Kali swallowed as she looked down at the cheetah patterned box. Smiling at the bit of whimsy, she slipped the top off. Unsure what it was, she pulled out the bracelet. Silver and gold bands were woven together, cradling a third material cradled between. Controlling the slight shaking of her finger, she traced the third strand. Brown with hints of auburn, it was soft as the belly of a bunny. Smile widening, her fingers caressed along the strand.
She’d wanted to take him with her since she'd seen him that first day. To offer him a place in her harem and honor the specialness she saw shining in him. Only her daughter had stopped her, and that there was no owning Cesare. No more than a jaguar would accept a leash. But now she could do exactly that. Granted, it was only a piece of him. But did anyone in this room have anything more?
Anastasia didn't care what the other women were going through. A gauntlet of terror and voices born from pity stretched ahead of her without Cesare’s shadow to hide in. It was like losing her eyes again, vulnerable and alone, hidden razors touching their blades to tortured skin.

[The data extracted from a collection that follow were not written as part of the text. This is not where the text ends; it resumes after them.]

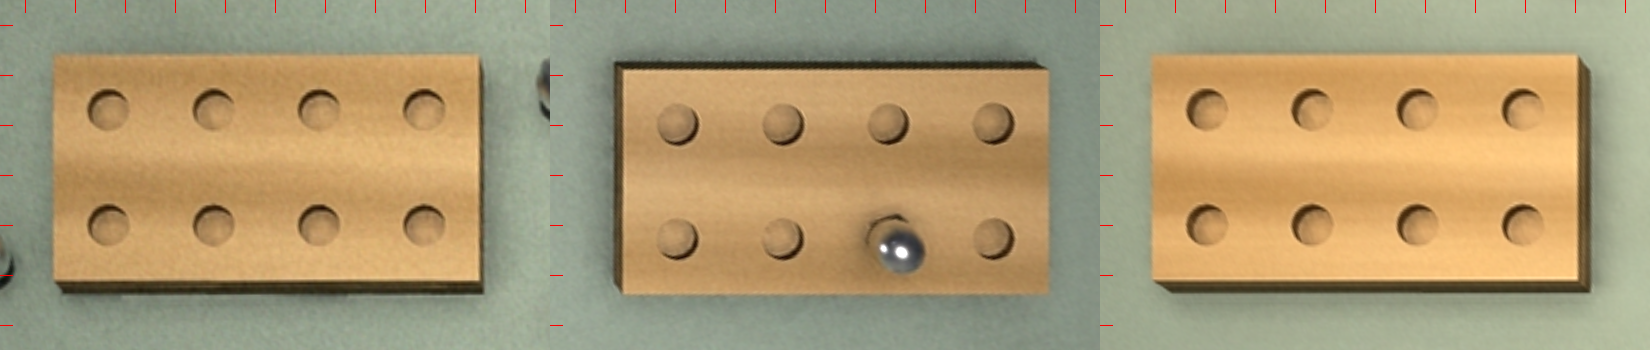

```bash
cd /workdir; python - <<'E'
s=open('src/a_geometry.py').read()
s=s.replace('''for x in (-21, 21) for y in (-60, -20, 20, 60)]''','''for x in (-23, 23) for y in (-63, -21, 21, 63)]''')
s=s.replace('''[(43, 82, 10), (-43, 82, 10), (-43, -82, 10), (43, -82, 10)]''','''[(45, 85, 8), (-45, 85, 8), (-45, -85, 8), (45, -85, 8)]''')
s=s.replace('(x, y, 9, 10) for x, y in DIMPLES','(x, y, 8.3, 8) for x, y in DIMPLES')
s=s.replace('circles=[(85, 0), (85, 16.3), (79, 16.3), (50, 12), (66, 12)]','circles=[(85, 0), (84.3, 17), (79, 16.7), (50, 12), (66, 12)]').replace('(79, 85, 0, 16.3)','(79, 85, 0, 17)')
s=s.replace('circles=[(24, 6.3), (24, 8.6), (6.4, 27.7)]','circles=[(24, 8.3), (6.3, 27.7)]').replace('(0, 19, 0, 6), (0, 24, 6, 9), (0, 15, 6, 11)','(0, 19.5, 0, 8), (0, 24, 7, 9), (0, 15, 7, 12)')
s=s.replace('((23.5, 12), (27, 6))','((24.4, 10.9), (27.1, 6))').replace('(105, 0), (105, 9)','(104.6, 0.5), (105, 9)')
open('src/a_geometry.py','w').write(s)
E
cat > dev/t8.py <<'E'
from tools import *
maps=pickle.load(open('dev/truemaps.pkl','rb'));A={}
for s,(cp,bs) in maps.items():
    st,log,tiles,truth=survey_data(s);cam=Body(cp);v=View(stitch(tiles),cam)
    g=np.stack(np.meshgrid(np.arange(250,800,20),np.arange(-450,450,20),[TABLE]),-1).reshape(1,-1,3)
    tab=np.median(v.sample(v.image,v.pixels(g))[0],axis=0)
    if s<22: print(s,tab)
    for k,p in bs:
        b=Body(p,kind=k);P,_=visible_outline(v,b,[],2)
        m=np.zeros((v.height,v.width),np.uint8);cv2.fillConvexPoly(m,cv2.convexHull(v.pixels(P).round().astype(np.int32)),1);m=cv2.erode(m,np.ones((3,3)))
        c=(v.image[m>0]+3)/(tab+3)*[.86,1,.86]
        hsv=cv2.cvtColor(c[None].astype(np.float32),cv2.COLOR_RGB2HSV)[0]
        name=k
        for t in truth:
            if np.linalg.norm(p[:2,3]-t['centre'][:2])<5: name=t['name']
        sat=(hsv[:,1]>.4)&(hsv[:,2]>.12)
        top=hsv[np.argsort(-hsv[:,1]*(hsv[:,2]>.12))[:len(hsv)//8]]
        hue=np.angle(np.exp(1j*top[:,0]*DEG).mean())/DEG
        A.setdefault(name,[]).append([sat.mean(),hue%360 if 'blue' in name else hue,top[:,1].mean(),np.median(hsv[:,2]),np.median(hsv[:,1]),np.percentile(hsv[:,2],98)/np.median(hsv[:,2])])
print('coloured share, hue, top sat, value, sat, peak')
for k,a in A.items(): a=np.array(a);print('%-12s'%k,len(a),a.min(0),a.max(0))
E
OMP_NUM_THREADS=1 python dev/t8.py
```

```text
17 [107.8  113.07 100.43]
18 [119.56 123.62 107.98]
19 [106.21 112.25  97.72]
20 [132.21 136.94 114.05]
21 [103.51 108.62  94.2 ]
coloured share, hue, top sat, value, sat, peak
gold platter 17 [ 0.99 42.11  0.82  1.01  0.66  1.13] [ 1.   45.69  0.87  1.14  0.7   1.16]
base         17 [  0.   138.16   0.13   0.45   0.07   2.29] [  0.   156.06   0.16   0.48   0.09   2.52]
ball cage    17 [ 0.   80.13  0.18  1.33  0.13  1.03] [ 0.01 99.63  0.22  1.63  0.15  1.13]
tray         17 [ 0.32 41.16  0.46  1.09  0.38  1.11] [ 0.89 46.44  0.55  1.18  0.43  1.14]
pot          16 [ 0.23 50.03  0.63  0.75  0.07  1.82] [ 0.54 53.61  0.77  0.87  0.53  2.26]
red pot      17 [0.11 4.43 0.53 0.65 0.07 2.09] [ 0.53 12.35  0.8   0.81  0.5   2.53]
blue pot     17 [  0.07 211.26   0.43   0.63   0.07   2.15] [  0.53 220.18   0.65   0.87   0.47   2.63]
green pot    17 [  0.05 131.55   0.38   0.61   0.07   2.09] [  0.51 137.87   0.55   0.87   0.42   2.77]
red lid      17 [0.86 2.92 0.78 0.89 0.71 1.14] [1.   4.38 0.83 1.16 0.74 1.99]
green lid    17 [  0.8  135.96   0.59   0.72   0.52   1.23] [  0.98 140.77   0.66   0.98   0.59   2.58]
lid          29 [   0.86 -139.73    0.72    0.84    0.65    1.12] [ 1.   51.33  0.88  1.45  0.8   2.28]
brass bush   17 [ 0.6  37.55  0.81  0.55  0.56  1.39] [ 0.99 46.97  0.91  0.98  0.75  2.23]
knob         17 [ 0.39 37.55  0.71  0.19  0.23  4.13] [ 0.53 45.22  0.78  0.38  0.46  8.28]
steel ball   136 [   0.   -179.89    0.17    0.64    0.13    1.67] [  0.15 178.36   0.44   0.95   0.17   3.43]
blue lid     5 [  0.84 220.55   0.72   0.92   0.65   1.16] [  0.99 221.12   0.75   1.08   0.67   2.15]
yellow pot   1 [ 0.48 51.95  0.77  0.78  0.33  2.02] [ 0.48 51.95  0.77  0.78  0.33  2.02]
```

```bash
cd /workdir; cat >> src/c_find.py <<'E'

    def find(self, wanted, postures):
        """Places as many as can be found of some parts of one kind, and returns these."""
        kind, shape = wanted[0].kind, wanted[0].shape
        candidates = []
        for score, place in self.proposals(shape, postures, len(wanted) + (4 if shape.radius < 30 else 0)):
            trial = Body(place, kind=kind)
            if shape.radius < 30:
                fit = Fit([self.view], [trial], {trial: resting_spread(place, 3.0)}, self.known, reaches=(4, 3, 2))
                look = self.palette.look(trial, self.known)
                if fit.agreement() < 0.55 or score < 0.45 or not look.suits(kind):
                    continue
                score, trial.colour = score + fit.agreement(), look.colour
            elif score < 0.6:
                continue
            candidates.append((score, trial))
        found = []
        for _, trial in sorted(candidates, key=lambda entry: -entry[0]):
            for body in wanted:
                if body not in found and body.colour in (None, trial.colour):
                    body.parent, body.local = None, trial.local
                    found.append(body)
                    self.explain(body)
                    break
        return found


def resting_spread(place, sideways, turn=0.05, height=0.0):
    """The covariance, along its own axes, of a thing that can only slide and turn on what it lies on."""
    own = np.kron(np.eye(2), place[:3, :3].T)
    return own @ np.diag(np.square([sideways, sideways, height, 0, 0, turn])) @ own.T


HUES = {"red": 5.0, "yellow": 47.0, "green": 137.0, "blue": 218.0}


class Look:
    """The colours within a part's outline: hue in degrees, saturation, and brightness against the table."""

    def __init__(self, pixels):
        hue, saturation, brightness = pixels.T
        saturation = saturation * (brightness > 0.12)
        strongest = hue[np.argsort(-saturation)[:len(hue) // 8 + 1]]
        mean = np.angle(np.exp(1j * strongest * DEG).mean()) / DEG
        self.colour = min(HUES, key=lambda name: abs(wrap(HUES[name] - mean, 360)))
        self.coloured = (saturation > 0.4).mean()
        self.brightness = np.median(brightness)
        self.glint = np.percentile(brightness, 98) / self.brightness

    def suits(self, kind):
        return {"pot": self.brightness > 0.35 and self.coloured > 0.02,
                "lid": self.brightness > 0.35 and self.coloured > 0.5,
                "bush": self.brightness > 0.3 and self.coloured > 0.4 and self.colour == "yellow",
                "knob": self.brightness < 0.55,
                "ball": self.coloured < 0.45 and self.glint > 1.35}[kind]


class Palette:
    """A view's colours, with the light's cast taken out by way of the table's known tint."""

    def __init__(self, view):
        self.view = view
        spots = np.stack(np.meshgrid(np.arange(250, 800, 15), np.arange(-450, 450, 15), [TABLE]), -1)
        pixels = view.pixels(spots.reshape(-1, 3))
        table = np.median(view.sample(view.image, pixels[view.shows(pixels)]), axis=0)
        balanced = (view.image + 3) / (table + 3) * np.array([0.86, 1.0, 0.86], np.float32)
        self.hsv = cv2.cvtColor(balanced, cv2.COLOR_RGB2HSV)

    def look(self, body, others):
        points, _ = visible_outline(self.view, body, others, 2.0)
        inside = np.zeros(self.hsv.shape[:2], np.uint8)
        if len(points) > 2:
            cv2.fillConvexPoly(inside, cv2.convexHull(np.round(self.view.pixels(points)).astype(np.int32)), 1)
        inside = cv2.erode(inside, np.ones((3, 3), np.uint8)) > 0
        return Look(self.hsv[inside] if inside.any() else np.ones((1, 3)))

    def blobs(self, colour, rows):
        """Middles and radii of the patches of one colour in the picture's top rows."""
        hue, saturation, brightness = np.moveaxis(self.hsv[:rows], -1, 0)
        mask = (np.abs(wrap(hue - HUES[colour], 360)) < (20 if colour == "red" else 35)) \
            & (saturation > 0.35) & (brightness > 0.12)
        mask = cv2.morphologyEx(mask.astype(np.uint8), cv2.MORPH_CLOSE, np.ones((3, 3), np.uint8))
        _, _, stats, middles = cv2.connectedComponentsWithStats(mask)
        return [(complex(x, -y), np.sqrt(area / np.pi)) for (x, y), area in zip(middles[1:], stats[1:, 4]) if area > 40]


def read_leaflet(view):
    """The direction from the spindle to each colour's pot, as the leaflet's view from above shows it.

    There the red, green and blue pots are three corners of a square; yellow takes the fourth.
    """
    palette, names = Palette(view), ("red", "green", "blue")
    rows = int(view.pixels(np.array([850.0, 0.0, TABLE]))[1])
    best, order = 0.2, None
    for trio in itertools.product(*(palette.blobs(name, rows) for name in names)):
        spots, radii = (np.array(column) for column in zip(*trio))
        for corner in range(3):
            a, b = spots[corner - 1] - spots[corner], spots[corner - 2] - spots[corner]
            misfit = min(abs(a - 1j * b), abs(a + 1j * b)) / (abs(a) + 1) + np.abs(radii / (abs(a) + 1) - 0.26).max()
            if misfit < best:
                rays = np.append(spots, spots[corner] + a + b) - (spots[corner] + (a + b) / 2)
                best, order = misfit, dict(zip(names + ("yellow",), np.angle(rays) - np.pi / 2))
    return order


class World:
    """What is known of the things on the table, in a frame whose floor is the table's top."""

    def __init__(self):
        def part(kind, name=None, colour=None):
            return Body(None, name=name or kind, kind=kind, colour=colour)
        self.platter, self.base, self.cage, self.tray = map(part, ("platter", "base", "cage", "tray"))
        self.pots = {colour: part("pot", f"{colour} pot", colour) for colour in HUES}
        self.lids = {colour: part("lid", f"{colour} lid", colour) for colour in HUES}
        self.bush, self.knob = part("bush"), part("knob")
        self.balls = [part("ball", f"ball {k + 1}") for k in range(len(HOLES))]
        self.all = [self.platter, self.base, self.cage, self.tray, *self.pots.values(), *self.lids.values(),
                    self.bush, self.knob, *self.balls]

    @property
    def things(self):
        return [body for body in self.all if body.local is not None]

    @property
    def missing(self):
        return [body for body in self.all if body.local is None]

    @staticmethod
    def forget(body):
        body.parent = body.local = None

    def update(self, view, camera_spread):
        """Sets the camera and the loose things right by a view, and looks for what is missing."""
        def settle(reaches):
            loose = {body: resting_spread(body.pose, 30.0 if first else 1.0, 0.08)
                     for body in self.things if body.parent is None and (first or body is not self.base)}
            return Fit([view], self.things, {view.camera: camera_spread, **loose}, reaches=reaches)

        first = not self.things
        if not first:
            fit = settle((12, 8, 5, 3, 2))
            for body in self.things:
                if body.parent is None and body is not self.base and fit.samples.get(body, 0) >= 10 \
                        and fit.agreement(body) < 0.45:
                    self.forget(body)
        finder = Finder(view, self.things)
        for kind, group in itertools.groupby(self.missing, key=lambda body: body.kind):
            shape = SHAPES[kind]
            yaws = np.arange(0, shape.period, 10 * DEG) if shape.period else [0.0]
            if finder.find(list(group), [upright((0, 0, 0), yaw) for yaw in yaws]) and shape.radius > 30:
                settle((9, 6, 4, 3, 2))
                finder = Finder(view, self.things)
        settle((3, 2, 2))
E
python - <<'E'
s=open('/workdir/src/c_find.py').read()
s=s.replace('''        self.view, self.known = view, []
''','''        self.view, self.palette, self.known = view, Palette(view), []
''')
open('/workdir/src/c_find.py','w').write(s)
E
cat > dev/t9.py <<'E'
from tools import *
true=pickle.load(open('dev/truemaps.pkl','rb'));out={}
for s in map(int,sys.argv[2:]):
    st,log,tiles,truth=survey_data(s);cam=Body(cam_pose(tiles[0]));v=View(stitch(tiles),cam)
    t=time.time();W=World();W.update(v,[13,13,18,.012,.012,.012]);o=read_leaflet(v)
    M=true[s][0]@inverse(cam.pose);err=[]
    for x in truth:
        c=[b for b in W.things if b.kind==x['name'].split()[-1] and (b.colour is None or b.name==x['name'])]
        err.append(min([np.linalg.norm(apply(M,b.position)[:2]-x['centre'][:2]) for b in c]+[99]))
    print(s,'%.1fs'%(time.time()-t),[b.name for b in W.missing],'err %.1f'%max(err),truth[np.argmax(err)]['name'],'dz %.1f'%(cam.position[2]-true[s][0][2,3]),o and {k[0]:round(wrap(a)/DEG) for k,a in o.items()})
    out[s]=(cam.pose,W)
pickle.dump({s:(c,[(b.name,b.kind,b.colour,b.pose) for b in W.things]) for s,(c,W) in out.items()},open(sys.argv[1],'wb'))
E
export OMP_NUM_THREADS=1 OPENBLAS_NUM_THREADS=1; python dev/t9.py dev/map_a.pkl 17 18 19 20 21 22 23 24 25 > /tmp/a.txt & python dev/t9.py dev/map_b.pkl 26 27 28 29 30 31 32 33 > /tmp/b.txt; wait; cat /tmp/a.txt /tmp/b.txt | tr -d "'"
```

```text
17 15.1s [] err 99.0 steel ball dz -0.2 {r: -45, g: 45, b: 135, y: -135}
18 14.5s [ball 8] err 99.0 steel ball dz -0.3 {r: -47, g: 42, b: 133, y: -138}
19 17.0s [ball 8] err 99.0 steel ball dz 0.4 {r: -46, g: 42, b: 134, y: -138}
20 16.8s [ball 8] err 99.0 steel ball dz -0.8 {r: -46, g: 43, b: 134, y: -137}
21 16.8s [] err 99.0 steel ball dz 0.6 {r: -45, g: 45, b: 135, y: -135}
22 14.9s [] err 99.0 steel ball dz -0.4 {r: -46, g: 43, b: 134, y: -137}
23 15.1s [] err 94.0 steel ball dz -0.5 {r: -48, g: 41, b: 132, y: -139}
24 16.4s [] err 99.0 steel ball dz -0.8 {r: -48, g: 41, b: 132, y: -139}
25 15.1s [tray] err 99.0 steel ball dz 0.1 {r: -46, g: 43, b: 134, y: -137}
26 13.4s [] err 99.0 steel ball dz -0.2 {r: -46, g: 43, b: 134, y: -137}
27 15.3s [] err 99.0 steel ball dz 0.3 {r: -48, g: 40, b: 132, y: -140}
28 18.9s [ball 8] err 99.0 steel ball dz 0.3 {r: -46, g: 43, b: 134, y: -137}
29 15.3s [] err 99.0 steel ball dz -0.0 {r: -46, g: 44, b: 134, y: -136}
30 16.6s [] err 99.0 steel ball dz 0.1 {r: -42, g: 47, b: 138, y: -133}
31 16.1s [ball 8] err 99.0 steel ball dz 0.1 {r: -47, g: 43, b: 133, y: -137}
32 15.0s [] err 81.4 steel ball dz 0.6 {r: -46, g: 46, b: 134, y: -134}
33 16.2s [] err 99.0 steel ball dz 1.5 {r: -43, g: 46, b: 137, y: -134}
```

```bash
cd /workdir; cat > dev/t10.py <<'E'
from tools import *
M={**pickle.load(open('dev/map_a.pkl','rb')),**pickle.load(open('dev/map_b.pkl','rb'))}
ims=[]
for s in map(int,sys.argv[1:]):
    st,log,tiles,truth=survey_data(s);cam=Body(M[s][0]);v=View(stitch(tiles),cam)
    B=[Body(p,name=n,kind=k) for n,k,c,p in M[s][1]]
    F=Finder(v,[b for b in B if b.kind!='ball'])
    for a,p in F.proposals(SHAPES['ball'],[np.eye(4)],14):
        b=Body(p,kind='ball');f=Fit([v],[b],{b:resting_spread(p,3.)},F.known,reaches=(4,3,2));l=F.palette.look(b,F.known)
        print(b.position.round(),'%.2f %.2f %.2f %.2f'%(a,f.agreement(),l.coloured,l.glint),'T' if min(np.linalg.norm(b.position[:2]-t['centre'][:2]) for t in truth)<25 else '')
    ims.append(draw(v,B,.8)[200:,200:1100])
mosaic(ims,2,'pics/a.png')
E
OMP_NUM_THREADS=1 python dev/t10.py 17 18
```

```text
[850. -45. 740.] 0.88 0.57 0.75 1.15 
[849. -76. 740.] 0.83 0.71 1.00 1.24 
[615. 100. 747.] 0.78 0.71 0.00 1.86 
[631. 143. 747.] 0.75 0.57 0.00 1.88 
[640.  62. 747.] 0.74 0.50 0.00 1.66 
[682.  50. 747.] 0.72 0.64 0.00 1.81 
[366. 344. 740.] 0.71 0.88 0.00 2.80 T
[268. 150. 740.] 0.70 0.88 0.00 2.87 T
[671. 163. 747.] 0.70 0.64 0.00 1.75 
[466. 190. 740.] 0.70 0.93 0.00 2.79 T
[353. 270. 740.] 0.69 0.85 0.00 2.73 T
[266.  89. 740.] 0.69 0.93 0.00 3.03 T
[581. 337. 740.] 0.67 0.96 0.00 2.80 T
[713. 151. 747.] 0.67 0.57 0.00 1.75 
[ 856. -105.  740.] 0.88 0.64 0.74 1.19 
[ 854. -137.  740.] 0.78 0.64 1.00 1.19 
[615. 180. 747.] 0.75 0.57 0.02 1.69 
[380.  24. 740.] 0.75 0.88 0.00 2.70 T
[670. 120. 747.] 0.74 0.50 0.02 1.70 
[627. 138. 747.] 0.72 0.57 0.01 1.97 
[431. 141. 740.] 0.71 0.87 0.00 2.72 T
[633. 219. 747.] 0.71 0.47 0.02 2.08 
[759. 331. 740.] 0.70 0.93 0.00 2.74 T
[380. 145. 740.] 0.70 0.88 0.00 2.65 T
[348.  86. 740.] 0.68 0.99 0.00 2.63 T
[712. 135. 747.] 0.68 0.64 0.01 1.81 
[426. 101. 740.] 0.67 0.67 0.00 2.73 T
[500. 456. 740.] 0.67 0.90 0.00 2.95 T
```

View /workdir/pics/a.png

Her mom would be there, and Anastasia knew she wouldn’t lack for anything. But there would be no one to hold her at night, nothing to chase away the skittering nightmares that waited in the deeper darkness of her weakness. No one to help her in the morning with gentle touches and kind words. No one to hold on to when the world threatened to drown her, and she only wanted to hide.
A present was a poor second to that. Taking the box, she opened the top as depression surged up in a burning tsunami of raw facts. Her fingers ran over the familiar recorder Cesare used for her meditations. A light brightened her dark landscape, holding the viscous depression at bay in a detente of hate.
Holding her breath, she pushed the play button on the recorder. Cesare’s voice came calm and clear in the tomb silent room. “Not sure how many are going to hear this. I left this for Anastasia, so if others are in the room … well, I hope you enjoy your gifts, and I’m sorry I couldn’t give them to you myself.” Pausing, Cesare’s voice came back threaded with regret. “I’m sorry princess, I can’t be there for you over Winter Break. I thought about it, and more than once I was close to telling you. But I have to be true to myself, and taking your charity would make me small. Not in your eyes, but in my own. I wish … there is nothing I’d have liked than being with you, but my life has nothing to do with wishes,” Cesare stopped, a hesitation in his voice.
“I’ve mapped out fourteen meditations for you. One for each day, with special ones for when you go to bed and wake up in the morning. It’s not much, and it's far less than you deserve, but it’s the best I could do.” His voice died as the recording stopped.
It was a poor second to having him with her, not when he’d been there every step of the way. No matter what he was doing or what he was going through, he’d made time for her. Was it too much to ask him to put aside his pride so she could take care of him?
Touching the recorder, she knew it had been. Not because he didn’t want to be there, but because she meant that much to him. If she was some nameless person on the street, he would have accepted anything she’d give. But she wasn’t, none of them were. He wanted them to see him as an equal, not a charity case. He couldn’t reconcile that want, with them helping him out with a few dollars or a place to stay.